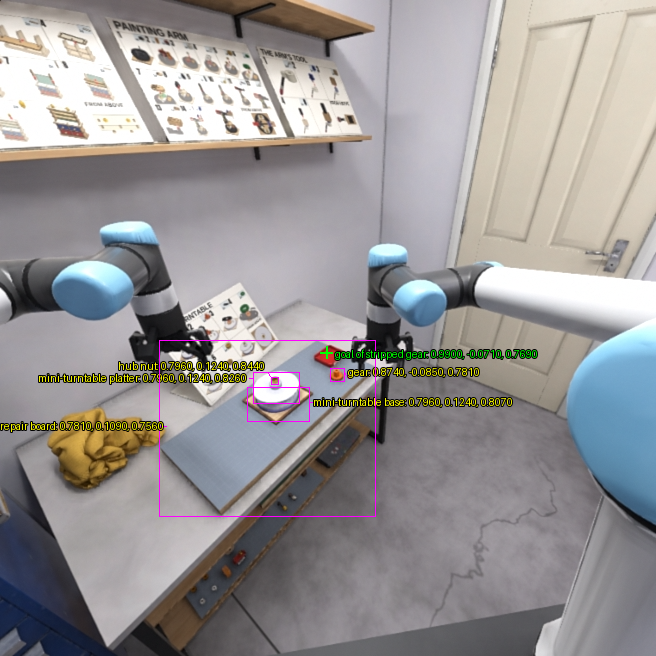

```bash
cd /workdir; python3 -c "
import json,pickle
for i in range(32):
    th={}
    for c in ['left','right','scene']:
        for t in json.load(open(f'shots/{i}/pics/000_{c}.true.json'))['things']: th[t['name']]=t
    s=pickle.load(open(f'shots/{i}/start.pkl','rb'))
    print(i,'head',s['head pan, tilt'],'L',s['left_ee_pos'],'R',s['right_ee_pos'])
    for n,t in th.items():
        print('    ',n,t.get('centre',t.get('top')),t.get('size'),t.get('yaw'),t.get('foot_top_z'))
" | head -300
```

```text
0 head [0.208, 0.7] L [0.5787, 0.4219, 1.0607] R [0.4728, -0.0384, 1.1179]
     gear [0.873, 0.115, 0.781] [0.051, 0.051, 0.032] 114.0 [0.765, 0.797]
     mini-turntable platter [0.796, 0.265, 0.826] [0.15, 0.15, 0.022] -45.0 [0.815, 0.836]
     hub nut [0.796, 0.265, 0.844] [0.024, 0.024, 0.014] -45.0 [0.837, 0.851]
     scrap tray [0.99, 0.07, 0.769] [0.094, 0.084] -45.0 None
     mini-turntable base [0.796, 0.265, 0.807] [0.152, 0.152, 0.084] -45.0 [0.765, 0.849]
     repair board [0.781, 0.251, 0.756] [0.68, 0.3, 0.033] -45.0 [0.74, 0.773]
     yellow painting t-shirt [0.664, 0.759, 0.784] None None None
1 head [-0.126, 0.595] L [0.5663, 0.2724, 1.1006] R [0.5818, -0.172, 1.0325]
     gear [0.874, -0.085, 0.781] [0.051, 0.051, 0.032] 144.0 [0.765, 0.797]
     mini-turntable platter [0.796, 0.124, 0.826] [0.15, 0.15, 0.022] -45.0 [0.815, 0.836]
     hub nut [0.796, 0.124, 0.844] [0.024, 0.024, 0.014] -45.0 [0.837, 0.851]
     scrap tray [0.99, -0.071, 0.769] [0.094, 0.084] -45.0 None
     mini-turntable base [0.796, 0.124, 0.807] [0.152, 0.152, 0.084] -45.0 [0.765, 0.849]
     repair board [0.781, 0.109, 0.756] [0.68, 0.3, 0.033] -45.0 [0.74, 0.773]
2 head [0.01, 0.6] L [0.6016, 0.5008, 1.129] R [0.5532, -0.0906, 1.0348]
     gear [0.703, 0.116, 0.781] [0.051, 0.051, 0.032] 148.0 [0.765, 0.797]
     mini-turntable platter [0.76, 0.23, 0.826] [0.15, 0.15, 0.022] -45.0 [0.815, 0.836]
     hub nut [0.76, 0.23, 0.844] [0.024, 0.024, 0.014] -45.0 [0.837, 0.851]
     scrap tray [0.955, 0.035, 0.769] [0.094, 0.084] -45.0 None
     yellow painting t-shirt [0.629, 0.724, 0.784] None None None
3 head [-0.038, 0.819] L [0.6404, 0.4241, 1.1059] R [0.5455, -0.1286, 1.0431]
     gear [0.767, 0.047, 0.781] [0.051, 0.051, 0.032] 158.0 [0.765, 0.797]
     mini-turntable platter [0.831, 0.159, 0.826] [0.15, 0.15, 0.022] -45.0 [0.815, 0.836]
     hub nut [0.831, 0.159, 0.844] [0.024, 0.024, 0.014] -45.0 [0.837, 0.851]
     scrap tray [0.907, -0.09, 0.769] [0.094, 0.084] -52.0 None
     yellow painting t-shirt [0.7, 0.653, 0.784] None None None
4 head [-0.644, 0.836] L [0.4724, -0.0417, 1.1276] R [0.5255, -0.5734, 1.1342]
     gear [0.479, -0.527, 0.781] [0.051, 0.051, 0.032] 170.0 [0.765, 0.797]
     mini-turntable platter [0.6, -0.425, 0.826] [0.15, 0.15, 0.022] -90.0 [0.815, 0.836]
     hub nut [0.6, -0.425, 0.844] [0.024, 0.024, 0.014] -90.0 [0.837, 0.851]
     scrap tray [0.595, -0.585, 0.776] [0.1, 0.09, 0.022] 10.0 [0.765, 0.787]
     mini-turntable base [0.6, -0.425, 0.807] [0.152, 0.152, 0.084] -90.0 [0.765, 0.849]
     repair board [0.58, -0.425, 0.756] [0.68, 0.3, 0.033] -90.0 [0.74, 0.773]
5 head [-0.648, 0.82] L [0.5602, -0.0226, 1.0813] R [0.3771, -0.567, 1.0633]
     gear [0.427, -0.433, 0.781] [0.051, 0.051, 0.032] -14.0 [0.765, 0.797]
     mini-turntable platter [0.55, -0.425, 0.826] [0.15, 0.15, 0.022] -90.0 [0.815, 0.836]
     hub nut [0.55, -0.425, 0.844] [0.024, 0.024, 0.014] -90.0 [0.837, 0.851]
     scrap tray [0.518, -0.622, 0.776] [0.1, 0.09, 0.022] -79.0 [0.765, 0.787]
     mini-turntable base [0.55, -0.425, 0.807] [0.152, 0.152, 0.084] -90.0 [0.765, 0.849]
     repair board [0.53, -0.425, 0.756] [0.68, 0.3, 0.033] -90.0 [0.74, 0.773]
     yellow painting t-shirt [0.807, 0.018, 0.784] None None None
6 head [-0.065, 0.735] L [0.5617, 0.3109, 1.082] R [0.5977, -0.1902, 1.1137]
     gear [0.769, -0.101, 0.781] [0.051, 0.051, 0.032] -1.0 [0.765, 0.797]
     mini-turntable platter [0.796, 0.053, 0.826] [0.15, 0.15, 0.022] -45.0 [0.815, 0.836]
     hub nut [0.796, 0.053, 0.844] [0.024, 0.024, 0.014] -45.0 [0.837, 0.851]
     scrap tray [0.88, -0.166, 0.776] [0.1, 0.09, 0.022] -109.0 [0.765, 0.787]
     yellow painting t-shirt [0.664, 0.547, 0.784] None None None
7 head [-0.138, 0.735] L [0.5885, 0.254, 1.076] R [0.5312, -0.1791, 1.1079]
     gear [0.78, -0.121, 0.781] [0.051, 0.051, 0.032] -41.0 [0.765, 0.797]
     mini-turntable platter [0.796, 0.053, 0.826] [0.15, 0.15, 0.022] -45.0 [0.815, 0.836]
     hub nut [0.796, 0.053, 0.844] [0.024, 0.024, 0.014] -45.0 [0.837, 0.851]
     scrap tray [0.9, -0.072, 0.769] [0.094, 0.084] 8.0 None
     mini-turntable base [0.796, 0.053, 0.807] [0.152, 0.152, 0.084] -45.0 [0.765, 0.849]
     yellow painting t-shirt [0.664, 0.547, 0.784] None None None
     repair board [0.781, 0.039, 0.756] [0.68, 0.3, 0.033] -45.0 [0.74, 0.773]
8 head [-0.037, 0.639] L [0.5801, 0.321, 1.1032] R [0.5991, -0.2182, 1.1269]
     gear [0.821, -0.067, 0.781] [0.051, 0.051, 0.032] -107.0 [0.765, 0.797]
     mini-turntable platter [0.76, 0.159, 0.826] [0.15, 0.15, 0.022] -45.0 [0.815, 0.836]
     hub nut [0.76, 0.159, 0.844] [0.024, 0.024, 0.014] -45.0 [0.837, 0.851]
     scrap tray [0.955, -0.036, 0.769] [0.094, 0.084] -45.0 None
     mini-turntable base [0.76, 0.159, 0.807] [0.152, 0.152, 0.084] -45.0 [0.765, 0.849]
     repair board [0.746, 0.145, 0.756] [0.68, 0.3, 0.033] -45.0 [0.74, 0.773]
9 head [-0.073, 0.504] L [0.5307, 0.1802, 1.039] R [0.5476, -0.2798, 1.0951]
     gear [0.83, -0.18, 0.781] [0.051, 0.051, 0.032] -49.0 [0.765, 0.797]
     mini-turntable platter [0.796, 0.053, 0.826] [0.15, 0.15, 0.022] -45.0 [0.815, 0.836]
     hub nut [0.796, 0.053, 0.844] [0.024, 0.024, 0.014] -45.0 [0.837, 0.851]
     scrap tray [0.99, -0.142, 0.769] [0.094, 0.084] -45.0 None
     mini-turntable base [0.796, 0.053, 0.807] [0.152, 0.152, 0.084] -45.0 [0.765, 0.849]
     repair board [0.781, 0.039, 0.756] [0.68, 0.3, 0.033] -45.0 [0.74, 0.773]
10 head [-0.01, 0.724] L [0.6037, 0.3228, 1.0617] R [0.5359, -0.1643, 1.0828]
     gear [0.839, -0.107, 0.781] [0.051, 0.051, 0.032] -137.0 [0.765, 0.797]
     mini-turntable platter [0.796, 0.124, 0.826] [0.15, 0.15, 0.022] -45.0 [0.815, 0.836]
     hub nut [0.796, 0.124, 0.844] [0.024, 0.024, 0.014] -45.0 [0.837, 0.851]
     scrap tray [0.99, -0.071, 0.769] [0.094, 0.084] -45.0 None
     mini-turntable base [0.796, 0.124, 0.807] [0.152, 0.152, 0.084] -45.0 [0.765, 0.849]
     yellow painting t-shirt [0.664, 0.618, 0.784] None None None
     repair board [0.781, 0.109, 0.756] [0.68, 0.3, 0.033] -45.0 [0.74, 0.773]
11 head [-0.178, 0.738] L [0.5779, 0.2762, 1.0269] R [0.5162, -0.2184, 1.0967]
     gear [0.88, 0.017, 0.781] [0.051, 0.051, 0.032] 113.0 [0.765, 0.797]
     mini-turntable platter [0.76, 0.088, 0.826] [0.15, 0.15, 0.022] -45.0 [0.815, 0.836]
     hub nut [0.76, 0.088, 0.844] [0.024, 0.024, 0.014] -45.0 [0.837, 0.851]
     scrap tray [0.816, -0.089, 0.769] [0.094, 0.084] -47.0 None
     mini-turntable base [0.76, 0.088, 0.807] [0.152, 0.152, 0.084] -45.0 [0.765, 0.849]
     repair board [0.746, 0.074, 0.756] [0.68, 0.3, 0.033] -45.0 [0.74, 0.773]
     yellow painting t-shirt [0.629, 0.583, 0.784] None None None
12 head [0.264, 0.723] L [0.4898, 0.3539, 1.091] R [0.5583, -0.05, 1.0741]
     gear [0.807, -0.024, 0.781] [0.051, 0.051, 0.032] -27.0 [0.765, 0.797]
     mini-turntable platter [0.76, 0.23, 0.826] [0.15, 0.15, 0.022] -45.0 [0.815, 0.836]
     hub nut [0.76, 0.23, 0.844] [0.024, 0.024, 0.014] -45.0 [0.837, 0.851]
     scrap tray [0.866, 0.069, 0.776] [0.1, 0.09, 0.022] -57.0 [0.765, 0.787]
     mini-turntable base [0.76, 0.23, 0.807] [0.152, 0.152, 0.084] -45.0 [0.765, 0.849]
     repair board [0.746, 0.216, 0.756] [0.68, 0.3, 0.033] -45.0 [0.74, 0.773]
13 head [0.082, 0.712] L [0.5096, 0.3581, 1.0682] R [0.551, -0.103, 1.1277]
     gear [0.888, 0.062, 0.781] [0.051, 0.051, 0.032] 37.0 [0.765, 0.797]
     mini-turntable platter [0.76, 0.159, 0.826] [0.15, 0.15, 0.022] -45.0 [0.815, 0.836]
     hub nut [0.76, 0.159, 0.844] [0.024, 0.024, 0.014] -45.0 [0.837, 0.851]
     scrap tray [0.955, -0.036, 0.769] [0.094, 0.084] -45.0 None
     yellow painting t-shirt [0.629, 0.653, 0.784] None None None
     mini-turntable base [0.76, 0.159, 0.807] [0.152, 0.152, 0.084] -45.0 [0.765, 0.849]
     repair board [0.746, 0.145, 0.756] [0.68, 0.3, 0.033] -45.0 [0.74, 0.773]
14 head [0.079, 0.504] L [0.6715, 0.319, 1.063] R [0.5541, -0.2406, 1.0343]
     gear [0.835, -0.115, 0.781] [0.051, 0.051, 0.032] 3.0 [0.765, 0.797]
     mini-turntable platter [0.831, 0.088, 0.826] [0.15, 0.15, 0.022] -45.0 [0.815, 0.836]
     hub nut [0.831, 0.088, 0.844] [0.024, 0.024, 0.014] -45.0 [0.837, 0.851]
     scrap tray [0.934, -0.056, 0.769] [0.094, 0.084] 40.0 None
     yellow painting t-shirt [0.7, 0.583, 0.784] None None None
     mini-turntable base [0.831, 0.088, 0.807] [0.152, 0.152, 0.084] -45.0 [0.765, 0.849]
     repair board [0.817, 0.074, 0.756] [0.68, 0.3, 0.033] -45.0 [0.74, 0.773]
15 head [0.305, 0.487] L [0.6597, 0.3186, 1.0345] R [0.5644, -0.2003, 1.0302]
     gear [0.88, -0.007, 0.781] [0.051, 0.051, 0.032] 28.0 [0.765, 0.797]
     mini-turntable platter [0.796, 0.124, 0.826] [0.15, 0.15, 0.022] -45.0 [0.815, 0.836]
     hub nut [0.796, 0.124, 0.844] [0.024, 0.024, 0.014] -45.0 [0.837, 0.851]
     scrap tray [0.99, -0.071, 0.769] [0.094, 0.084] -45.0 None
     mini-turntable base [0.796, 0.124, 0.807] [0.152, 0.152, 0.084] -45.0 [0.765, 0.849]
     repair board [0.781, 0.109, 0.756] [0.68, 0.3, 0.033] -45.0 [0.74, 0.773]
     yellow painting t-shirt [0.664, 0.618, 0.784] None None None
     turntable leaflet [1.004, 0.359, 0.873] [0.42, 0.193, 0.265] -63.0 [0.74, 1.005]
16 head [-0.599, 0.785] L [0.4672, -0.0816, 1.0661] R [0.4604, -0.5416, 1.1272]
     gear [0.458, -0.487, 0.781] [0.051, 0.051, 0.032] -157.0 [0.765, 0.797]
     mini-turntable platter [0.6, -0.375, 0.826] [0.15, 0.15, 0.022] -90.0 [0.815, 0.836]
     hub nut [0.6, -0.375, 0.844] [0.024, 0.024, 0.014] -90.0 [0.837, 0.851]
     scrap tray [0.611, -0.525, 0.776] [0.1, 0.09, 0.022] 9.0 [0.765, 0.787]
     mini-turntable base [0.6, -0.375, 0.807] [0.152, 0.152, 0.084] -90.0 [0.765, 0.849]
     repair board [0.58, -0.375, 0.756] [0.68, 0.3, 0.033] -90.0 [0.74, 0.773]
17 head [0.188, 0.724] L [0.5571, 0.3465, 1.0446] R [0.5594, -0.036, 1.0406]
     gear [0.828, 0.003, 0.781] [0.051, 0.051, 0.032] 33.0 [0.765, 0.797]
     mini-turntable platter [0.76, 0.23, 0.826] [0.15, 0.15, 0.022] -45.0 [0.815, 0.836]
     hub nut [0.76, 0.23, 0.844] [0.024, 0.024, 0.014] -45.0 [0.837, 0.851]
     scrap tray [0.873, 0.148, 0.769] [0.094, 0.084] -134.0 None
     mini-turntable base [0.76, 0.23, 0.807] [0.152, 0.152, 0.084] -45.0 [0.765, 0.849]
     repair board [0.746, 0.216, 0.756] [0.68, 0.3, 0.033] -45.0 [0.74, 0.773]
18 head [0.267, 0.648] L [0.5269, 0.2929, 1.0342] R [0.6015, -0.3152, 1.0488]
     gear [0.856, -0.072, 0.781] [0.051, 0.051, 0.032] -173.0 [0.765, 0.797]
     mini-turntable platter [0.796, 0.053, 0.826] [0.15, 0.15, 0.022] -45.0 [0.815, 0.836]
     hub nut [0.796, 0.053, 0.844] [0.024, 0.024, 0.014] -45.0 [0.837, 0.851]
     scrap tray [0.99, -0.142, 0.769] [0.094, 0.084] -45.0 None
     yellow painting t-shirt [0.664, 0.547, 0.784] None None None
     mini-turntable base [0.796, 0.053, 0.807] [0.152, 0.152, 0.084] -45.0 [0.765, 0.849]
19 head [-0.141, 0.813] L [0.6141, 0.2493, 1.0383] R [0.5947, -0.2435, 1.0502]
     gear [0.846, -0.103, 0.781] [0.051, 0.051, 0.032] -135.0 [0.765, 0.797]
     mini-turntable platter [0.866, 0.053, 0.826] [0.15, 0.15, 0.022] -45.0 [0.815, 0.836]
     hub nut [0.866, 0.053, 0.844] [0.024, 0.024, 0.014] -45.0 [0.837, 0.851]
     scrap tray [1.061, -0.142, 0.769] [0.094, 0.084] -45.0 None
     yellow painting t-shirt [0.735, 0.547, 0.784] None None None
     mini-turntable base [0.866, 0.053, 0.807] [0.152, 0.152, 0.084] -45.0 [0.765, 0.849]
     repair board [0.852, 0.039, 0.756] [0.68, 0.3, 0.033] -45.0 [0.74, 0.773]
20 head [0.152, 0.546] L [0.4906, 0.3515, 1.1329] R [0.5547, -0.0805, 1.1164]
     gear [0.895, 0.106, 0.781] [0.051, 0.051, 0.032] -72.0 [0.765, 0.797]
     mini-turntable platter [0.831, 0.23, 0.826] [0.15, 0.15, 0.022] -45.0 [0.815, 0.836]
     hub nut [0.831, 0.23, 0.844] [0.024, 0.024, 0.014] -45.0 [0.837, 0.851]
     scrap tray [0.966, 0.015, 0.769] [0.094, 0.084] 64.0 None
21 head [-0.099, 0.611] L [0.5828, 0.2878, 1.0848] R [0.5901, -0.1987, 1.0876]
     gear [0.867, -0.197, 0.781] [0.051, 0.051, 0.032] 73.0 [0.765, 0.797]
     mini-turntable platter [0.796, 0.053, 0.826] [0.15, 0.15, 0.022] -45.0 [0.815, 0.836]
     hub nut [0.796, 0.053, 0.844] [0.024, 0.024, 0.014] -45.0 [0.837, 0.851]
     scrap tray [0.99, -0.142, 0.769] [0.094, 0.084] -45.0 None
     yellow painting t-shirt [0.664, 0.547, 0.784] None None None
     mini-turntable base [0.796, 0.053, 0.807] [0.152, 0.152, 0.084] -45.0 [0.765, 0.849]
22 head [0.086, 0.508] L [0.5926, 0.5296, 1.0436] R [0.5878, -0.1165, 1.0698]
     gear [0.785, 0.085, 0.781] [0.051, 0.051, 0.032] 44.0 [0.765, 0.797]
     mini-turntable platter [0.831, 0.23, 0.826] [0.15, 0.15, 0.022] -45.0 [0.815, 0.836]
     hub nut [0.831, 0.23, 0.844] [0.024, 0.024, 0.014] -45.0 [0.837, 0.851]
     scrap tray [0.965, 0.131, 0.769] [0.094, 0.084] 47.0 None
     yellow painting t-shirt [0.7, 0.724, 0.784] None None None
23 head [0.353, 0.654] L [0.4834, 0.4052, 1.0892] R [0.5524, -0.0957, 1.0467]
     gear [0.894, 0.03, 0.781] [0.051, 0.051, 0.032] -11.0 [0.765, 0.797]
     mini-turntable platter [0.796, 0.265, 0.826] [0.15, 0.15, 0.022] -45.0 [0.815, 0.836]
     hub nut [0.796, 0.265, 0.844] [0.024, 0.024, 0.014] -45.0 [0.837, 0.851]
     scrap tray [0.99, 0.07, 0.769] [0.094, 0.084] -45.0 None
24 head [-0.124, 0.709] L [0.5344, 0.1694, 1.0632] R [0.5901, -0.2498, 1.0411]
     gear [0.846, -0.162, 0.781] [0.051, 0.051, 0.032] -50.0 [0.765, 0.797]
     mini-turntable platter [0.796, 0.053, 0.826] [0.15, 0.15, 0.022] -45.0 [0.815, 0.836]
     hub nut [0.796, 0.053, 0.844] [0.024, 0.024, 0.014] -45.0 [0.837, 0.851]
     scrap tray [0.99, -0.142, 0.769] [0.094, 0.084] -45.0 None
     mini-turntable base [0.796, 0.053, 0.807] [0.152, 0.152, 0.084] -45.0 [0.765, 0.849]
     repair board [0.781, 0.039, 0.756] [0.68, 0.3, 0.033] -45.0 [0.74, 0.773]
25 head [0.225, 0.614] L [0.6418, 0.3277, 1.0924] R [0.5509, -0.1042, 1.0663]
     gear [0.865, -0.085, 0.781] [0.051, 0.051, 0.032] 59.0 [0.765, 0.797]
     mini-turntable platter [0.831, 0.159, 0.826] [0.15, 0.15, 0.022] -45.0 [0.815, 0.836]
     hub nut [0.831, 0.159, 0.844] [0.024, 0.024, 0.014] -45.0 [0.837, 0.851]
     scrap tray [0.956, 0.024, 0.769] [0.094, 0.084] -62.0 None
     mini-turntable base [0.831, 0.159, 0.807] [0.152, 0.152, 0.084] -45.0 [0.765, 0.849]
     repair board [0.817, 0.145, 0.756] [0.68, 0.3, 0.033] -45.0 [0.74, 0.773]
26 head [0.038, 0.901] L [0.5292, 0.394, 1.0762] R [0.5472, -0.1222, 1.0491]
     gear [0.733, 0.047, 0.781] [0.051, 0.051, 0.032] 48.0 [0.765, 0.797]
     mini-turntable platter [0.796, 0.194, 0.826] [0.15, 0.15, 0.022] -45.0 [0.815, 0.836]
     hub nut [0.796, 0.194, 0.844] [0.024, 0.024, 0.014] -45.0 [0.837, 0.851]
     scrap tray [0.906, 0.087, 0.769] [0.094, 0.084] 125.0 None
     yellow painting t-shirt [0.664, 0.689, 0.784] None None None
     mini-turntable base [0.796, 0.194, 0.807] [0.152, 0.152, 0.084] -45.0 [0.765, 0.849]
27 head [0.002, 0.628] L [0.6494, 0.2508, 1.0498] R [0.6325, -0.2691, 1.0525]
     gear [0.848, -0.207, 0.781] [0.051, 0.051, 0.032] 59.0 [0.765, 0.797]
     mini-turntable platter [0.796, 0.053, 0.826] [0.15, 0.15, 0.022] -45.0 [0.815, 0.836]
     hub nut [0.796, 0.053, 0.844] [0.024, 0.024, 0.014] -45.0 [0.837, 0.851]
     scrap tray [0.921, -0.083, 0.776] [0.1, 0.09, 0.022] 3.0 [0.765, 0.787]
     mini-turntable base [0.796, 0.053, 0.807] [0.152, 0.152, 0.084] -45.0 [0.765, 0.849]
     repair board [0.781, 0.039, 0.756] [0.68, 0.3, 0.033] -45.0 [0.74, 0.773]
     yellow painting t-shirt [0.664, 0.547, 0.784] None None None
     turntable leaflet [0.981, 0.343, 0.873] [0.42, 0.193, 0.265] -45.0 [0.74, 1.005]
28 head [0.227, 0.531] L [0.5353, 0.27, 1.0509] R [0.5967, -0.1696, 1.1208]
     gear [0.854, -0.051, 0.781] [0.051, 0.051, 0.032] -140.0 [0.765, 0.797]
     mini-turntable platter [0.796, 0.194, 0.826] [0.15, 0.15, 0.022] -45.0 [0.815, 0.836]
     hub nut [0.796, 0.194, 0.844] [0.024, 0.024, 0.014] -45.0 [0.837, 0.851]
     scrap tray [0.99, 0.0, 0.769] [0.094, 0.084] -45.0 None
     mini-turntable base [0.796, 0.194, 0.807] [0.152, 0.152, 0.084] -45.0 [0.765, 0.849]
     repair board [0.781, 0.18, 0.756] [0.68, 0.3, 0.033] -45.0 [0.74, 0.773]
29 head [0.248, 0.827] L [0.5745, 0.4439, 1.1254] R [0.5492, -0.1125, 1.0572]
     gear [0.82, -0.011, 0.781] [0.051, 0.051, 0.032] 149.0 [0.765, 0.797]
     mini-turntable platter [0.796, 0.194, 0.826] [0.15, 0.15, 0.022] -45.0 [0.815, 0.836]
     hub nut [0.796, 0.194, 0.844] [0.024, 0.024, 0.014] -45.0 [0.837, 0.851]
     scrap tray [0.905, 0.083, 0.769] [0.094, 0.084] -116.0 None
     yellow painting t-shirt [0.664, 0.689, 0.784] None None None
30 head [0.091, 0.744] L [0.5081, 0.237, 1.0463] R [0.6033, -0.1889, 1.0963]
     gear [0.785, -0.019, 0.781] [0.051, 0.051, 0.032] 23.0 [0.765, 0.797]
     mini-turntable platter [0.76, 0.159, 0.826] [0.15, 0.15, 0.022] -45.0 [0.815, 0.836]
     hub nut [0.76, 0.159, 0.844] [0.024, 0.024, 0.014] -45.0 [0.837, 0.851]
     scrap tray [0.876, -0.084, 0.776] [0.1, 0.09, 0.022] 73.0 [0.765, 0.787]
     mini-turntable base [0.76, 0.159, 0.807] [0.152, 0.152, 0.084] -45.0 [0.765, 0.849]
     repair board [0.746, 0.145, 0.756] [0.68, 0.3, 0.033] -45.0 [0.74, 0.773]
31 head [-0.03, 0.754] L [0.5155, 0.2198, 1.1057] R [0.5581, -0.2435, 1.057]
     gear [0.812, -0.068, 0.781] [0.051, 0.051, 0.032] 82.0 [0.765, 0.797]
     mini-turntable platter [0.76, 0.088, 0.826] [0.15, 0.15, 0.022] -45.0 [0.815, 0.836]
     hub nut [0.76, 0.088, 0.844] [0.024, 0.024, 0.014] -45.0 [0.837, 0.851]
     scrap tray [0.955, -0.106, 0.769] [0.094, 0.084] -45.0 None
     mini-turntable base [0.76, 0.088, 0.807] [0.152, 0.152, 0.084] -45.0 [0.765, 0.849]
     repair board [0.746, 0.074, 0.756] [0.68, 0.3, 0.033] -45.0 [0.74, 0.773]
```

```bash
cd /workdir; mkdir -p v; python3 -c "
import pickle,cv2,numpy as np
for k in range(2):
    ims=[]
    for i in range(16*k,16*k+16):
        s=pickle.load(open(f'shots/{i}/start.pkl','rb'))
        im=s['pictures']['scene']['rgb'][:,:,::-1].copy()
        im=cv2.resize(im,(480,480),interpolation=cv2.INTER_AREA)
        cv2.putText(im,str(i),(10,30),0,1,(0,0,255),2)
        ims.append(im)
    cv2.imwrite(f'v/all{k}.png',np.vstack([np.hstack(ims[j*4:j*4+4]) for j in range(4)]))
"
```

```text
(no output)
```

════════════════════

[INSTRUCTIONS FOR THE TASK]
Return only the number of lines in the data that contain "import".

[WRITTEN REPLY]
2